こんにちは、ボイストレーナーの金子太登です。
今回は、一生懸命練習しているのに歌が上手くならない理由を現役ボイストレーナーが徹底解説します。
ぜひ最後までご覧くださいね。
1.日本特有の感覚に頼ったトレーニング
感覚に頼ったトレーニングは、歌の上達を遅らせる大きな原因になります。
というのも、多くの日本のボイストレーニングでは、
「頭に響かせて!」
「鼻に響かせて!」
といったトレーナー個人の感覚に頼った指導が普通にまかり通ってしまっているんですね。
実際に、
先生「鼻に響かせて」
金子(私)「響かせてます」
先生「いや、響きの位置を高くしていくんだよ!」
金子(私)「響きを上に持っていくように頑張っています!」
先生「…」
こんなやりとりはどのスクールのどの先生に当たっても、もはや定番のやりとりでした。
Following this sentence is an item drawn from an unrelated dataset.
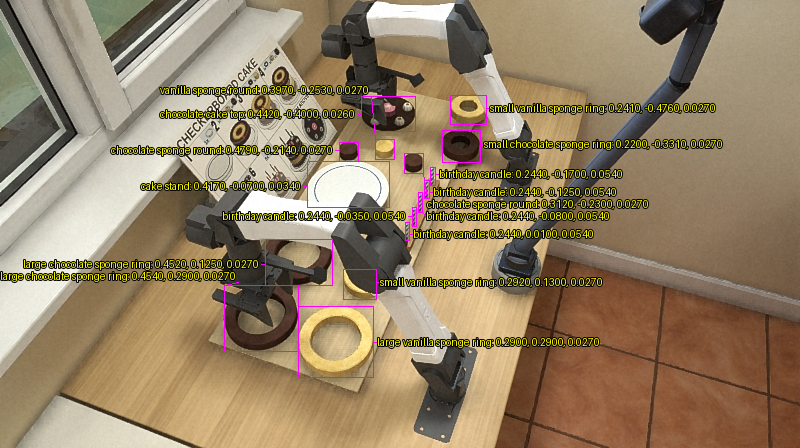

笑
しかし、このような感覚的な指導は、
”すでに正しい発声ができる人間にしか分からない”
という点で、大きな問題があるのです。
ちょっと分かりにくいかもしれないので、実験をしてみましょう。
胸に手を当てて、おもいきり低い地声を出してみてください。
きっと、あたかも胸が振動したように感じると思います。
でもその時あなたは
「胸に声を響かせてやるぞ!!」
とは一切考えなかったはずです。
低い声を出したら、勝手に胸が振動する感じがした
ただ、それだけのことですよね。
高音もそれと全く同じなのです。
正しい発声で高い声を出すと、”結果的に”鼻や頭に響きを感じるのです。
でも、それは正しい発声で歌えている人間だからわかることであって、まだ正しい発声を習得していない段階の方が
いくら頭や鼻に声を響かせても上手くなることはほとんどないのです。
つまり、感覚的な指導は、”結果論”ということです。
着実に歌唱力を高める2つのステップ
確実に歌唱力を高めることができる2つのステップは、とてもシンプルです。
ステップ① 発声の力を高める
ステップ② 実際に歌う練習をする
たった2つのステップを踏むだけで、誰でも歌が上手くなるのですね。
一つ一つ解説していきます。
ステップ① 発声の力を高める
発声とは声の出し方ですが、
この声の出し方を徹底して高めていくことが、何よりも優先すべきことです。
というのも、声の出し方が上手くないと、
高い声を地声のように出したい(理想) → 高い声は裏声でしか発声できない(現実)
疲れずに大きな声を出したい(理想) → どんなに大きな声を出しても、遠くまで響く声にならない(現実)
などなど、思うように表現することができないからです。
だからこそ、まずは徹底して声の出し方、つまり発声の力を高めていき、
どんな表現にも対応できる土台をしっかりと固めていきましょう。
もちろん、その時は、感覚的な曖昧なトレーニングではなく、
科学的な根拠に基づいた効果的なトレーニングをしていくのが大切です。
ステップ② 実際に曲を歌う練習をする
ステップ①の発声の力を高めるだけでも、相当なレベルまでいけると思います。
地声のような高い声
パワフルな声量
全て手に入ります。
がしかし、それだけは高い歌唱力には一歩届かないのも事実です。やはり実際に歌う練習をしないことには、高い歌唱力には到達できません。
ですから、実際に曲を歌っていく練習をしていきましょう。
ただし!
ここからが重要なのですが、やみくもにカラオケに行って好きな曲を歌いこんでもなかなか歌の上達は見込めません。
歌が上手くなる”明確なロジック”を知った上で、曲の練習をしていくべきです。
普通、
「もっと感情を込めて!」
「抑揚をつけて!」
等々、曖昧な指導がされることが多いのですが、なかなかそれではどのように歌ったらいいか分かりません。
だからこそ、そういった曖昧な方法ではなく、
このような抑揚の付け方は、顎を使った抑揚のつけ方だ
このような音の取り方は、音を2つで捉える洋楽的な音の取り方だ
こんな風に、”歌が上手い”という抽象的な要素を、言葉で言い表せる要素に
細かく分解していくのです。
このように、ステップ①の発声の力を高める段階にしても、
ステップ②の、実際に曲を歌う練習にしても、
明確な根拠があるトレーニングをしていくことが大切です。